India A's bowlers did not find enough help from a final-day pitch at the MA Chidambaram Stadium, as the first four-day game finished in a draw after they set Australia A 240 to win in 55 overs

India A 301 (Rahul 96, Pujara 55, Shankar 51*, O'Keefe 6-82) and 206 for 8 dec (Pujara 42, Mukund 40, Stoinis 2-18, Sandhu 2-27) drew with Australia A 268 (Handscomb 91, Stoinis 77, Ojha 5-85, Mishra 3-55) and 161 for 4 (Bancroft 51, Head 50, Mishra 2-49)
Scorecard
India A's bowlers found less help than they may have expected from a final-day pitch at the MA Chidambaram Stadium, as the first four-day game finished in a draw after they set Australia A 240 to win in 55 overs. A solid start, aided by some ordinary bowling, kept Australia A interested in the target, but a clump of wickets towards the end subdued their ambitions.

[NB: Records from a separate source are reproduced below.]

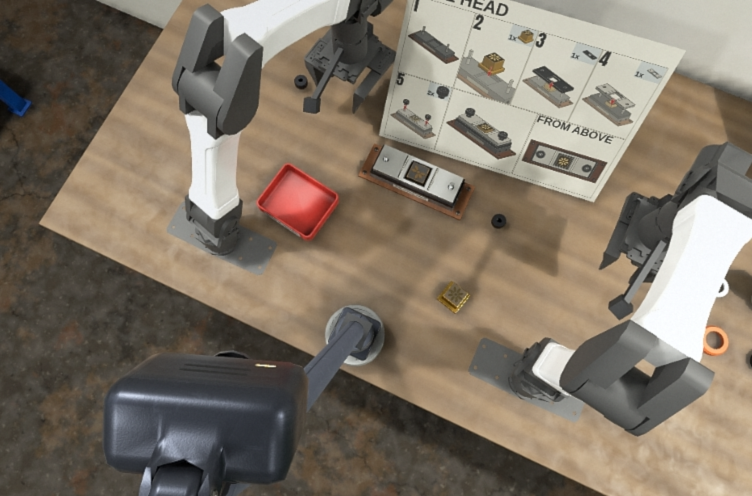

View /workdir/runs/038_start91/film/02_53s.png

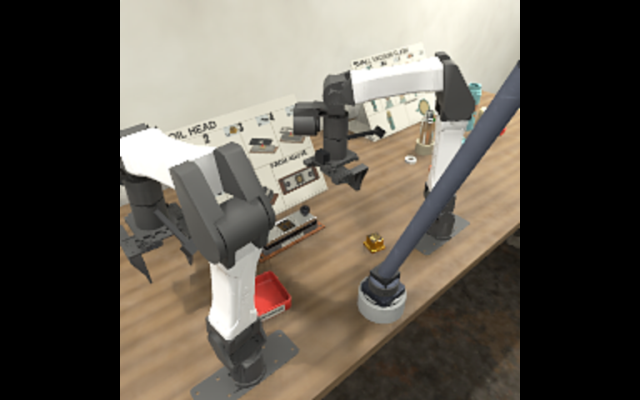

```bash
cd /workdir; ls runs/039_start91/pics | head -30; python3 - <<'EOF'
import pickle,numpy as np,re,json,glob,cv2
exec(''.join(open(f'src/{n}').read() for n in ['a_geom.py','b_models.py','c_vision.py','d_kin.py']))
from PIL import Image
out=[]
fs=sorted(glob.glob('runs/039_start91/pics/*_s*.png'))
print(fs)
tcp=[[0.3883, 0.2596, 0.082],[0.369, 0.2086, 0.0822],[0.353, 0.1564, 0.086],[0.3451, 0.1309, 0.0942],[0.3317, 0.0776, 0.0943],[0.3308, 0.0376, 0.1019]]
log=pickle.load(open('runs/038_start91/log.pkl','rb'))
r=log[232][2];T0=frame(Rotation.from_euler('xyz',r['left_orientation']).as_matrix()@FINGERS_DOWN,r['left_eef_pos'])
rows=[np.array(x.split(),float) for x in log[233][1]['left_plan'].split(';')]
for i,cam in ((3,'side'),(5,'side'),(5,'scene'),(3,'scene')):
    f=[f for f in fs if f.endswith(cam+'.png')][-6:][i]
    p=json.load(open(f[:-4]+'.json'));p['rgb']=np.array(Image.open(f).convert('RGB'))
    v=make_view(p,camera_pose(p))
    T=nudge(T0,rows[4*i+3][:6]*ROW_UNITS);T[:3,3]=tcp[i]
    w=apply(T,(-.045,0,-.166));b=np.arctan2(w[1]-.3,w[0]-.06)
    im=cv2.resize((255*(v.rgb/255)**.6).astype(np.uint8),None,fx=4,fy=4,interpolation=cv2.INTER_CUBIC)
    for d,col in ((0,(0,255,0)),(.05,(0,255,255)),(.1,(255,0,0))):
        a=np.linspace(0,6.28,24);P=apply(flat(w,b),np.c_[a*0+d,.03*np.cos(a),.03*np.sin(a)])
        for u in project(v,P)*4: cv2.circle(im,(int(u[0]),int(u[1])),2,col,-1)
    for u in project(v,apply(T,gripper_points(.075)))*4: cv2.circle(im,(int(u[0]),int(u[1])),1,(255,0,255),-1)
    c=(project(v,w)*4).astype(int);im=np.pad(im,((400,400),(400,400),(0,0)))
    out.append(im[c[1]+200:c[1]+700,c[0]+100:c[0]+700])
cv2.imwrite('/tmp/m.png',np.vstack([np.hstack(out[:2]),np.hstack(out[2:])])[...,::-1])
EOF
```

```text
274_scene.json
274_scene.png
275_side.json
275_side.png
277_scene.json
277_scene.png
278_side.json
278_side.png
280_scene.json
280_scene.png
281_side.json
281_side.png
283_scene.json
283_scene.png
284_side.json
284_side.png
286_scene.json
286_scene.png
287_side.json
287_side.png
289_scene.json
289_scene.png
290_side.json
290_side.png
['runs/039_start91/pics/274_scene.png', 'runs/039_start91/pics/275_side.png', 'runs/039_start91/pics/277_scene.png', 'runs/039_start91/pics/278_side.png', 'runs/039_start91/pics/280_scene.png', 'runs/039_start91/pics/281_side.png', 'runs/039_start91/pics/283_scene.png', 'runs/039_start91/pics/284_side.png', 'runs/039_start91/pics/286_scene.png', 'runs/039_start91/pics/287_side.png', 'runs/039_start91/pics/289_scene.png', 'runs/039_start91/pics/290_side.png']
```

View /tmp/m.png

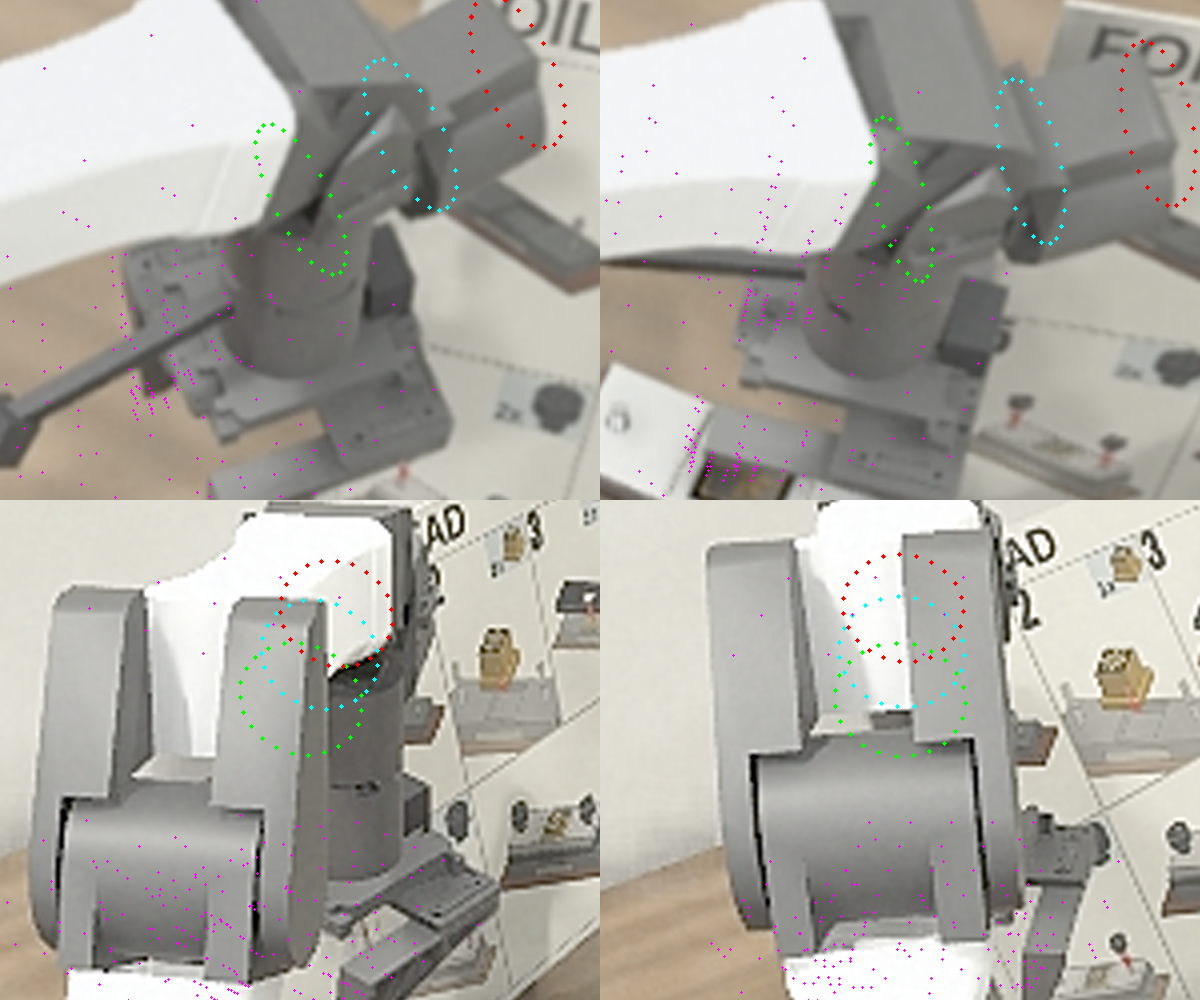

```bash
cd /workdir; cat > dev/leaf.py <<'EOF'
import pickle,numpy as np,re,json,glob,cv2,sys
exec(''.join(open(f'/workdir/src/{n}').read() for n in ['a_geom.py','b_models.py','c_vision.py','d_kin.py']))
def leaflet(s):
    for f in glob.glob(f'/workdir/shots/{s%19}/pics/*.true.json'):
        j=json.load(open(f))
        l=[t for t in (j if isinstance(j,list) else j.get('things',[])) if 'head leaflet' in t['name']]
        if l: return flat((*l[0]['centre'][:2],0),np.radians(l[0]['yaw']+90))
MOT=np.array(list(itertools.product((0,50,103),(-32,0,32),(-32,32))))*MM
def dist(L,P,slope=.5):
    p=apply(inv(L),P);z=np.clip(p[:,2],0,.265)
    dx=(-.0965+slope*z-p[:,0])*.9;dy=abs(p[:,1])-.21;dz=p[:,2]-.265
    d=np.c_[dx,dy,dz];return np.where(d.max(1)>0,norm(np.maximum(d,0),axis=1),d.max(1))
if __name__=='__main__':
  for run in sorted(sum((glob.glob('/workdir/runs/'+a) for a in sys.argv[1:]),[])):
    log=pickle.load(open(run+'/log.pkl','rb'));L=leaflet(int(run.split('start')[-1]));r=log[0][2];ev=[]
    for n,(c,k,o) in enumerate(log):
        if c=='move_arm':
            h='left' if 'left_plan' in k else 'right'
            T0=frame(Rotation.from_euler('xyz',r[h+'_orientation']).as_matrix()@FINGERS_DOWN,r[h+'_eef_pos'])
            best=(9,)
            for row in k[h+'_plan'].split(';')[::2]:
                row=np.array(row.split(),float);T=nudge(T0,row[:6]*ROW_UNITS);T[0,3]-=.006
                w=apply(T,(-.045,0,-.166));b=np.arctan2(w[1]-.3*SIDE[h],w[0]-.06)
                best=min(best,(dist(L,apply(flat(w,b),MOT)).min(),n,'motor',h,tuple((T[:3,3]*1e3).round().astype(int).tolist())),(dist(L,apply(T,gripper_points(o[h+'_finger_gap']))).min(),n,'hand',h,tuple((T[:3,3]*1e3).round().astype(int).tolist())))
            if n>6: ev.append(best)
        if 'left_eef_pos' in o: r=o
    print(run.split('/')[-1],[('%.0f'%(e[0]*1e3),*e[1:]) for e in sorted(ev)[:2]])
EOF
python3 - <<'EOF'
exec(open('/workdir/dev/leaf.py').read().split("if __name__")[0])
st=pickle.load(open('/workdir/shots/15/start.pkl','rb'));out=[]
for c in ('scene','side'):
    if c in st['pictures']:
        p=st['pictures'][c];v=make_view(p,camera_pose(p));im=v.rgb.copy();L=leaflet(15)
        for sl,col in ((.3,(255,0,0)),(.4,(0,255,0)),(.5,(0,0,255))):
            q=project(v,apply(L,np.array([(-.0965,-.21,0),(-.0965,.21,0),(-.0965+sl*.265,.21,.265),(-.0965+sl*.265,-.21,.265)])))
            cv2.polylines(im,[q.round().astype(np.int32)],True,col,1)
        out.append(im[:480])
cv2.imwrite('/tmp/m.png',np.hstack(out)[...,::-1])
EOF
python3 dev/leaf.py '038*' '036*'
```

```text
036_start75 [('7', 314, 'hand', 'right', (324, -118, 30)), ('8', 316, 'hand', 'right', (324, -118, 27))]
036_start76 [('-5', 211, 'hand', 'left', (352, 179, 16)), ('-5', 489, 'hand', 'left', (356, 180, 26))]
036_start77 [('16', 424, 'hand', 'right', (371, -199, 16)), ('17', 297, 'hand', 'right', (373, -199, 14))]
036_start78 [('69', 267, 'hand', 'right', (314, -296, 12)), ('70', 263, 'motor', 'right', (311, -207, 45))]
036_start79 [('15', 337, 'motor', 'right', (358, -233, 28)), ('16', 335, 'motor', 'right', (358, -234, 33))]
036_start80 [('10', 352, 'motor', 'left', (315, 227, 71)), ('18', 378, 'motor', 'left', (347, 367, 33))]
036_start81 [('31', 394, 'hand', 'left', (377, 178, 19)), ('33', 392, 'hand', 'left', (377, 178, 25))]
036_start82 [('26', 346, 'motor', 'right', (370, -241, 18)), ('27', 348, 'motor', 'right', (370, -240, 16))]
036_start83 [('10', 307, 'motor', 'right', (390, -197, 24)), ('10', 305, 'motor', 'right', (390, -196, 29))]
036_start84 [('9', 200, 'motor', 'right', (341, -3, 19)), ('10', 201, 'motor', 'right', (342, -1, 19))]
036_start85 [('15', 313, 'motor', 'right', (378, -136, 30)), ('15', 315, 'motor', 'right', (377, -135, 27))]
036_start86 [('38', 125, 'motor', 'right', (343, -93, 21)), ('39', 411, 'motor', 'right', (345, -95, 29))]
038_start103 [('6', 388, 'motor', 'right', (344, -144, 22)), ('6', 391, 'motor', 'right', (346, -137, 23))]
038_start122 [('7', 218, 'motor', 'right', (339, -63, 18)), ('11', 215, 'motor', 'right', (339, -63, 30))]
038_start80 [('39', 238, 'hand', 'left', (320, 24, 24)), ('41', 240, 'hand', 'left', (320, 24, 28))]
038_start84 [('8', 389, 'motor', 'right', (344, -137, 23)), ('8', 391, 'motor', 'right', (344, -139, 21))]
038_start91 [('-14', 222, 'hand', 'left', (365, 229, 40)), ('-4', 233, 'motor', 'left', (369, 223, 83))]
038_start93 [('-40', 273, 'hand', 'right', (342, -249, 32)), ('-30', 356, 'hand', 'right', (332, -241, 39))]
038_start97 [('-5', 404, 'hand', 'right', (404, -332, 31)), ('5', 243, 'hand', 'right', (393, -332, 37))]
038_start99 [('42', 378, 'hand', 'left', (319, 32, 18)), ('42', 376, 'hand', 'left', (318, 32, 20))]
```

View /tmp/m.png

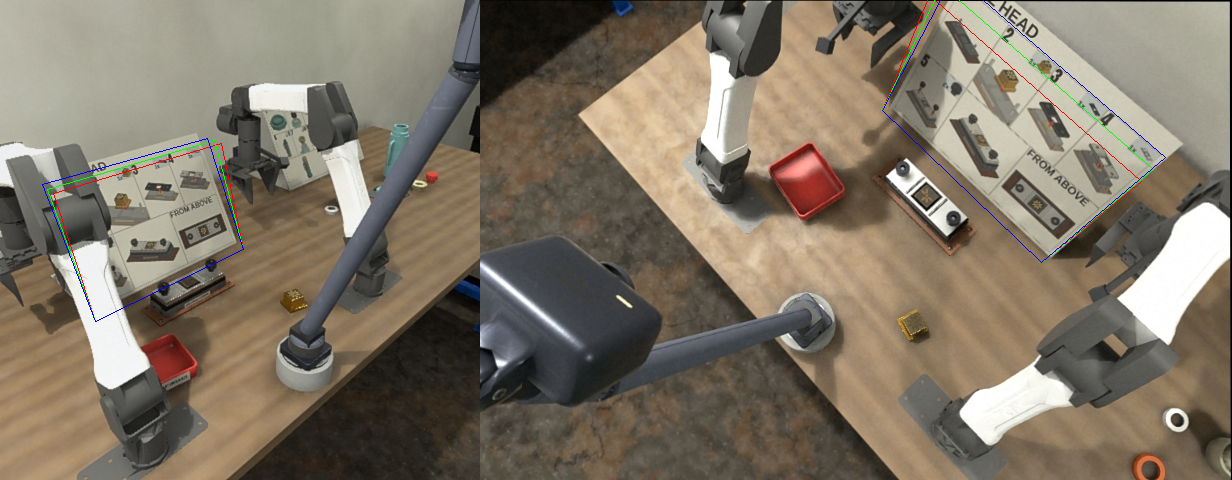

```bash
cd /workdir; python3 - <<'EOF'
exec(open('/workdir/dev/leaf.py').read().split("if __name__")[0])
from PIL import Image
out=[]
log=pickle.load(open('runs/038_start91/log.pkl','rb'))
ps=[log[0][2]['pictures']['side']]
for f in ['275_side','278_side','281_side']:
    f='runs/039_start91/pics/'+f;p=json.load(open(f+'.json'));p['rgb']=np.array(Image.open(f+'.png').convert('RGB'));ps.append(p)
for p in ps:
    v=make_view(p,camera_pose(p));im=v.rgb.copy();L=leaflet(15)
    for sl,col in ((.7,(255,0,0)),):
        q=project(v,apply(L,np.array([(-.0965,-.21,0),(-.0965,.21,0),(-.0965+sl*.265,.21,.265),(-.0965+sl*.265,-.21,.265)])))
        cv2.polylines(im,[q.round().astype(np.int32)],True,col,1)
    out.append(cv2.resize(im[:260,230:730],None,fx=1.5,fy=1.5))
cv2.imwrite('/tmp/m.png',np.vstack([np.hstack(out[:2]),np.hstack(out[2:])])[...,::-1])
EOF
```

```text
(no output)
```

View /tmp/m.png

Cameron Bancroft and Travis Head made half-centuries, and added 79 for the second wicket to leave Australia A needing 125 from the last 20 overs, before falling in the space of six balls. Head nicked Abhimanyu Mithun while going hard at a fullish ball angled across him, and Bancroft pressed forward to Amit Mishra and popped a catch to silly point.
Three overs later, Naman Ojha missed a stumping off Pragyan Ojha when he spun one out of the rough and past Nic Maddinson's inside edge. This was the 39th over, and it was the first time either Ojha or Mishra had bowled from the Pavilion End. Until then, India A's frontline spinners hadn't bowled in tandem at all.
In the first innings, all nine Australian wickets taken by the bowlers had come from the other end. But the stumping chance suggested they could have bowled a spinner from the Pavilion End earlier, and Ojha gave more evidence of the help now available from there when he spun one sharply, from the line of the stumps rather than the rough, to get Peter Handscomb caught behind in the third mandatory over.
Maddinson, who had already struck Mishra and Ojha for sixes over long-on, continued playing his shots, even reverse-sweeping Ojha to the vacant point boundary. But the target was too far beyond Australia A's reach, and the players shook hands with nine mandatory overs remaining.
At tea, Australia A had been 81 for 1 in 23 overs, and 48 of those runs had come in boundaries. They had not needed to do anything outlandish to hit them; all the Indian bowlers had fed them the odd bad ball, particularly short ones, and only one of their 12 fours - Head lofting Ojha against the turn over mid-off - came off a risky stroke. India's only success had come when Usman Khawaja, looking to sweep Mishra from the rough, top-edged a catch to leg slip.
In the morning, India A added 85 runs for the loss of five wickets in the pursuit of runs that didn't come as quickly as they would have hoped, on a pitch that remained too slow for expansive shots. Against some tight Australian bowling, they only made 64 runs in the first session, at a rate of 2.29. Gurinder Sandhu continued bowling parsimonious offbreaks, using his height to extract a fair amount of bounce, and Marcus Stoinis, who had made 77 in Australia A's first innings, capped off a satisfying match with two perfect offcutters to bowl Karun Nair and Naman Ojha.